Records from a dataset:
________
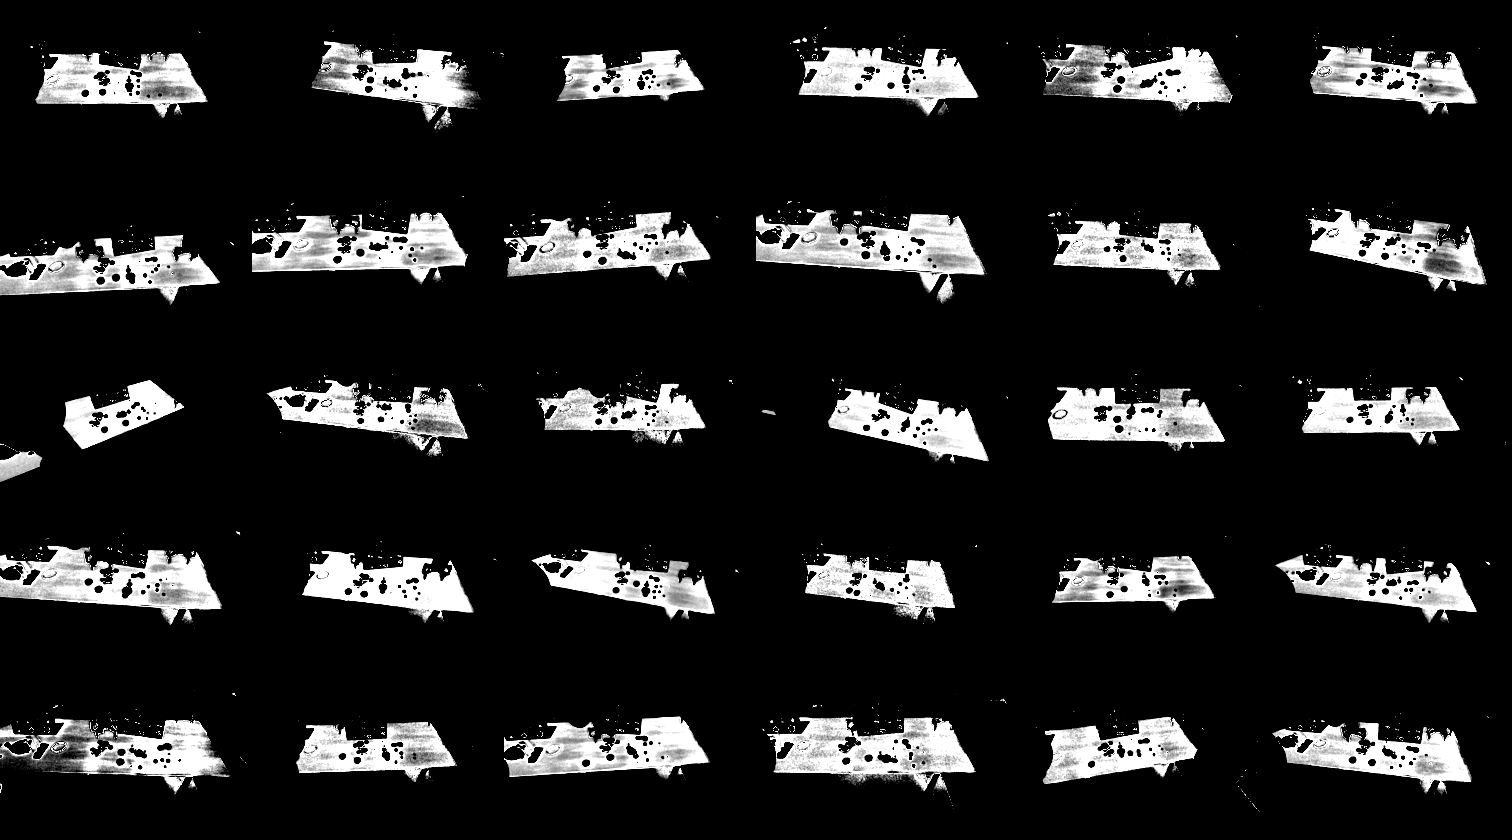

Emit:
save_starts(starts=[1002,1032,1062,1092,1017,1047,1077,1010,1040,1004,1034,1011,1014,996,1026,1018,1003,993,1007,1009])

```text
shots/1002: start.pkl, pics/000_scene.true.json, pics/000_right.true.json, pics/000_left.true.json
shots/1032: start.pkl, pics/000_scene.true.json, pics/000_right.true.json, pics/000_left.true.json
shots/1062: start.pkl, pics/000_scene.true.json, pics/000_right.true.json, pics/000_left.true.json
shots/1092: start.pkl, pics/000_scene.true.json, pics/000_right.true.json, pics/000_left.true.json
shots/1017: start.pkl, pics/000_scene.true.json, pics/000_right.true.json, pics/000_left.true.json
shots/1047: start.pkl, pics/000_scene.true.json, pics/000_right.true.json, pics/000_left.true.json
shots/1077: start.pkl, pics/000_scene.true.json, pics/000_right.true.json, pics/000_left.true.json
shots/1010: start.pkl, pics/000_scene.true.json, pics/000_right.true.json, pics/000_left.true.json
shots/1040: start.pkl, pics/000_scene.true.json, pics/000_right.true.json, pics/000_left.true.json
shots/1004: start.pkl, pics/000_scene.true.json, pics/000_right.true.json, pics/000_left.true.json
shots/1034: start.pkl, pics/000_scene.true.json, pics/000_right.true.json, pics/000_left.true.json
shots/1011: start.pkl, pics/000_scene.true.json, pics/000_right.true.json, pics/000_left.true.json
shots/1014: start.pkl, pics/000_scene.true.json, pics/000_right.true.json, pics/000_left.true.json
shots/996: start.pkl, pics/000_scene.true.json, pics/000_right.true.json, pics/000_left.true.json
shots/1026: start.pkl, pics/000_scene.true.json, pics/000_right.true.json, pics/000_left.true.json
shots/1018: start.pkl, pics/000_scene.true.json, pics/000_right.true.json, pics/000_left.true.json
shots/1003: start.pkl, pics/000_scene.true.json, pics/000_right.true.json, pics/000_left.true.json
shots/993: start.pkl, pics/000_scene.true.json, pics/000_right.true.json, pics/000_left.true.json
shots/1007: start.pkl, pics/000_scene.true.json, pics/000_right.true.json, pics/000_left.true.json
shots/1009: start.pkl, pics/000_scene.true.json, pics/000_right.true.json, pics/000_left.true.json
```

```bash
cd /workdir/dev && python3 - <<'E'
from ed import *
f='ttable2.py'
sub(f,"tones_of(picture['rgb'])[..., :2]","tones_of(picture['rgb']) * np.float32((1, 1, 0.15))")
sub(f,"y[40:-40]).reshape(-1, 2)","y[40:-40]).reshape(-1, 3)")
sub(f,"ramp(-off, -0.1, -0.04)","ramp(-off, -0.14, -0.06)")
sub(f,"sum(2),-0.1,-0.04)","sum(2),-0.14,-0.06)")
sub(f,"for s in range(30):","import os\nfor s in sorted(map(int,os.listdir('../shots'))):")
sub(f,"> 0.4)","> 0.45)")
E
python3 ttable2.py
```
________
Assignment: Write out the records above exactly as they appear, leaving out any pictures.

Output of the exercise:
Emit:
save_starts(starts=[1002,1032,1062,1092,1017,1047,1077,1010,1040,1004,1034,1011,1014,996,1026,1018,1003,993,1007,1009])

```text
shots/1002: start.pkl, pics/000_scene.true.json, pics/000_right.true.json, pics/000_left.true.json
shots/1032: start.pkl, pics/000_scene.true.json, pics/000_right.true.json, pics/000_left.true.json
shots/1062: start.pkl, pics/000_scene.true.json, pics/000_right.true.json, pics/000_left.true.json
shots/1092: start.pkl, pics/000_scene.true.json, pics/000_right.true.json, pics/000_left.true.json
shots/1017: start.pkl, pics/000_scene.true.json, pics/000_right.true.json, pics/000_left.true.json
shots/1047: start.pkl, pics/000_scene.true.json, pics/000_right.true.json, pics/000_left.true.json
shots/1077: start.pkl, pics/000_scene.true.json, pics/000_right.true.json, pics/000_left.true.json
shots/1010: start.pkl, pics/000_scene.true.json, pics/000_right.true.json, pics/000_left.true.json
shots/1040: start.pkl, pics/000_scene.true.json, pics/000_right.true.json, pics/000_left.true.json
shots/1004: start.pkl, pics/000_scene.true.json, pics/000_right.true.json, pics/000_left.true.json
shots/1034: start.pkl, pics/000_scene.true.json, pics/000_right.true.json, pics/000_left.true.json
shots/1011: start.pkl, pics/000_scene.true.json, pics/000_right.true.json, pics/000_left.true.json
shots/1014: start.pkl, pics/000_scene.true.json, pics/000_right.true.json, pics/000_left.true.json
shots/996: start.pkl, pics/000_scene.true.json, pics/000_right.true.json, pics/000_left.true.json
shots/1026: start.pkl, pics/000_scene.true.json, pics/000_right.true.json, pics/000_left.true.json
shots/1018: start.pkl, pics/000_scene.true.json, pics/000_right.true.json, pics/000_left.true.json
shots/1003: start.pkl, pics/000_scene.true.json, pics/000_right.true.json, pics/000_left.true.json
shots/993: start.pkl, pics/000_scene.true.json, pics/000_right.true.json, pics/000_left.true.json
shots/1007: start.pkl, pics/000_scene.true.json, pics/000_right.true.json, pics/000_left.true.json
shots/1009: start.pkl, pics/000_scene.true.json, pics/000_right.true.json, pics/000_left.true.json
```

```bash
cd /workdir/dev && python3 - <<'E'
from ed import *
f='ttable2.py'
sub(f,"tones_of(picture['rgb'])[..., :2]","tones_of(picture['rgb']) * np.float32((1, 1, 0.15))")
sub(f,"y[40:-40]).reshape(-1, 2)","y[40:-40]).reshape(-1, 3)")
sub(f,"ramp(-off, -0.1, -0.04)","ramp(-off, -0.14, -0.06)")
sub(f,"sum(2),-0.1,-0.04)","sum(2),-0.14,-0.06)")
sub(f,"for s in range(30):","import os\nfor s in sorted(map(int,os.listdir('../shots'))):")
sub(f,"> 0.4)","> 0.45)")
E
python3 ttable2.py
```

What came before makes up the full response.